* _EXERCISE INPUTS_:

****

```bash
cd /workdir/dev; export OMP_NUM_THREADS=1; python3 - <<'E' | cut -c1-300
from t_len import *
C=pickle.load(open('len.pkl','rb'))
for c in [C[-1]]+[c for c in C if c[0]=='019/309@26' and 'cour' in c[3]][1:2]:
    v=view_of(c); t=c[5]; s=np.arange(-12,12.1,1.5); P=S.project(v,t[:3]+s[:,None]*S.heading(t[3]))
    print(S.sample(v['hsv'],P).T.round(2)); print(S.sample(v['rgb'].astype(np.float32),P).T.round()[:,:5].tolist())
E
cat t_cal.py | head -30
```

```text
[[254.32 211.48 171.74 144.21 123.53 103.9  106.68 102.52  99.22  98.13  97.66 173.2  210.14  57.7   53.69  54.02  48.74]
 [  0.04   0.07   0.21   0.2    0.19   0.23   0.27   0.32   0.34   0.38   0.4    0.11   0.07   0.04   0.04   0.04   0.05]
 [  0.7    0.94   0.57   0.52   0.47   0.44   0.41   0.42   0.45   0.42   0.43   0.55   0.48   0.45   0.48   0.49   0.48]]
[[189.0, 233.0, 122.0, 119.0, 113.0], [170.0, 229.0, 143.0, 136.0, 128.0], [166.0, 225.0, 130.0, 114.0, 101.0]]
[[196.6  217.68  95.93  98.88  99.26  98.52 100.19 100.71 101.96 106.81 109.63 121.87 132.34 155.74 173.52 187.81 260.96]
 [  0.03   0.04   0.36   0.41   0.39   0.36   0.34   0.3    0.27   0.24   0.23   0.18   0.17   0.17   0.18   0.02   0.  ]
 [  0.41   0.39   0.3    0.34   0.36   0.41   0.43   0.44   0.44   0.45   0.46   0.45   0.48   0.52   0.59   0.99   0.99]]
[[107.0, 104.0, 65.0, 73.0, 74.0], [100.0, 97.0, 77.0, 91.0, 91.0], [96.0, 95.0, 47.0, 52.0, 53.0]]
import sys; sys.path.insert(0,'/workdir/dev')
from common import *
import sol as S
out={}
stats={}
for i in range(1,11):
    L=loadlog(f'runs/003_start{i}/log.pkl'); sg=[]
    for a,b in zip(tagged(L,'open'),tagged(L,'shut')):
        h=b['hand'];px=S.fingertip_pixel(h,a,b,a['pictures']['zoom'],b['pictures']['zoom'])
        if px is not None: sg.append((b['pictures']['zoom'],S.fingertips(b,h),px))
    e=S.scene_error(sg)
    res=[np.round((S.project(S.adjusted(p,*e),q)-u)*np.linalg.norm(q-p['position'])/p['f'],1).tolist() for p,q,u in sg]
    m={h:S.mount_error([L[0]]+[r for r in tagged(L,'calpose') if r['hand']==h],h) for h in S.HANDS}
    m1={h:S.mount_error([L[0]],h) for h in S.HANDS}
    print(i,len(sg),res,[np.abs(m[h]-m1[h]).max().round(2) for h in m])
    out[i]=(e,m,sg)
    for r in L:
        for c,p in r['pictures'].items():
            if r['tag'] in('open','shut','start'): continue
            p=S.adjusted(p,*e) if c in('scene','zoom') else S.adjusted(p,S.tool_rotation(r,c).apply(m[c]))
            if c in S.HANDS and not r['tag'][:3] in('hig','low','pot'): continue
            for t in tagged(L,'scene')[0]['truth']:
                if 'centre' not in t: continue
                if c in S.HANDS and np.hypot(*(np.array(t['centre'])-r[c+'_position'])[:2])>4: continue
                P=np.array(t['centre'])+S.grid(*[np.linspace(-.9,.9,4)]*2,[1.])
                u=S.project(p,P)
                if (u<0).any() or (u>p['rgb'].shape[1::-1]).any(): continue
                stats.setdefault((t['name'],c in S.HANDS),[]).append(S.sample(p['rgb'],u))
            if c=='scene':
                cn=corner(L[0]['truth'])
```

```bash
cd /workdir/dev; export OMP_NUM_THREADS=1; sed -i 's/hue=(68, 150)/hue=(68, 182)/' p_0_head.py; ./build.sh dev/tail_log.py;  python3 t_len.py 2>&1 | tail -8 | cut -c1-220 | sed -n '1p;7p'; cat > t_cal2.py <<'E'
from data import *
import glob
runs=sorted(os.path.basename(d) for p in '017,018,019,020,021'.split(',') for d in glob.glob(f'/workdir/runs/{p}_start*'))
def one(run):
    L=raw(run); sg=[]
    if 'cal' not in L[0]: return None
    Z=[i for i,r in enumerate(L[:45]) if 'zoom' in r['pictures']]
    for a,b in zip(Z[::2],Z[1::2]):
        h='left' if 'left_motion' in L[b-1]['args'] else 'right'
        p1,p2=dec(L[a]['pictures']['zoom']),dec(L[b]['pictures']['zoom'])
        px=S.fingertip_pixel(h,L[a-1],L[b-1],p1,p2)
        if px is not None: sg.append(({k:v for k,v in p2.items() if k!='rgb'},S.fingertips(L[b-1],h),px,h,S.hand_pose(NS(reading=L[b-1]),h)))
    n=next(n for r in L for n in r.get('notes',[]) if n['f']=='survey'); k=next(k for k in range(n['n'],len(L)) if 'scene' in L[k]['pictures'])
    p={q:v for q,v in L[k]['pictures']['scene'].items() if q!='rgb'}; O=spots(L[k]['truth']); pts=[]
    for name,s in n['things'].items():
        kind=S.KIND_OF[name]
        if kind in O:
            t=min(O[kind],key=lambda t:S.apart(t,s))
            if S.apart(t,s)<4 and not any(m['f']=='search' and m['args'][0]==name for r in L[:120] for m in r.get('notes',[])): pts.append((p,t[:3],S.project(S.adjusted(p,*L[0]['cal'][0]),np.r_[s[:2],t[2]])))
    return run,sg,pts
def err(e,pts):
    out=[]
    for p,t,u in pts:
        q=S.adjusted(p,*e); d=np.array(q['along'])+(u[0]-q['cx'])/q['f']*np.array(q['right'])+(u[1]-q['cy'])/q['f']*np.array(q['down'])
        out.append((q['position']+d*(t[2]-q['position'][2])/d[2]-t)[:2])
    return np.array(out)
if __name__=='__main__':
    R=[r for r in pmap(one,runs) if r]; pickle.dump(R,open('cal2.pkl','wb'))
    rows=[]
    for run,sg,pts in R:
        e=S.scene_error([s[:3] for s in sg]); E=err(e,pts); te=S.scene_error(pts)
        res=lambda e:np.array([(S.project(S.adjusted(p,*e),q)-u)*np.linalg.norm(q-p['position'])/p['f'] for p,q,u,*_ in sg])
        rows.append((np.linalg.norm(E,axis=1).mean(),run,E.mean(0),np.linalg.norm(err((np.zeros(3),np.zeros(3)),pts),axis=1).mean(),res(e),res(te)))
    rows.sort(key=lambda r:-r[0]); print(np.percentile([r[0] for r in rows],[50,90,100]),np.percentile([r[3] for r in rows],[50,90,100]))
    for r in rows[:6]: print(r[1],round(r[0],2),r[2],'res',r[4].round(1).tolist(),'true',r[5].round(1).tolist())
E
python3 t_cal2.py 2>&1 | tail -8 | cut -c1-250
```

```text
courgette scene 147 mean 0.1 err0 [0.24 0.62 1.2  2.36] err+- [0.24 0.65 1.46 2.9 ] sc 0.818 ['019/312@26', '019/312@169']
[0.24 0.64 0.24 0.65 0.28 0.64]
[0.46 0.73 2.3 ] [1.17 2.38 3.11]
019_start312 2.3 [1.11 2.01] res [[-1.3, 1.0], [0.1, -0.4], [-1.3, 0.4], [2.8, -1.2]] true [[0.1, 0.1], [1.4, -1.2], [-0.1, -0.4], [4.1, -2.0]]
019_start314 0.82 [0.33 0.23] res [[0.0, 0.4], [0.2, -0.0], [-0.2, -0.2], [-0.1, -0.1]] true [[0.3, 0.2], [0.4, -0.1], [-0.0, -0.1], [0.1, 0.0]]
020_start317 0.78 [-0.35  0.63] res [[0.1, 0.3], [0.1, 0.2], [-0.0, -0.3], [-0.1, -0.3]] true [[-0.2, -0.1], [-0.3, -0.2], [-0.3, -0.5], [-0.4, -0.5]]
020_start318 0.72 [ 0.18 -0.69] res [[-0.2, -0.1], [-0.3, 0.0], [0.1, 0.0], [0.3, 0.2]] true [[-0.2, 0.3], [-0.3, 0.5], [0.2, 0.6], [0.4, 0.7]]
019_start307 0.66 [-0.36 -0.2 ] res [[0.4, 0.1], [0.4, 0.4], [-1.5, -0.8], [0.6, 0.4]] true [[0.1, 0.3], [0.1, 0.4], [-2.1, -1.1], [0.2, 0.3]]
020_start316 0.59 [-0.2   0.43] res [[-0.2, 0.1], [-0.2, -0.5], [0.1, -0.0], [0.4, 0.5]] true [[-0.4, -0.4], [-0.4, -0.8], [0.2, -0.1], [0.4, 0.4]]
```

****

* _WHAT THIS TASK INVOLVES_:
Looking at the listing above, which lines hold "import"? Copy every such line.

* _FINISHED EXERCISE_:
from t_len import *
import sys; sys.path.insert(0,'/workdir/dev')
from common import *
import sol as S
from data import *
import glob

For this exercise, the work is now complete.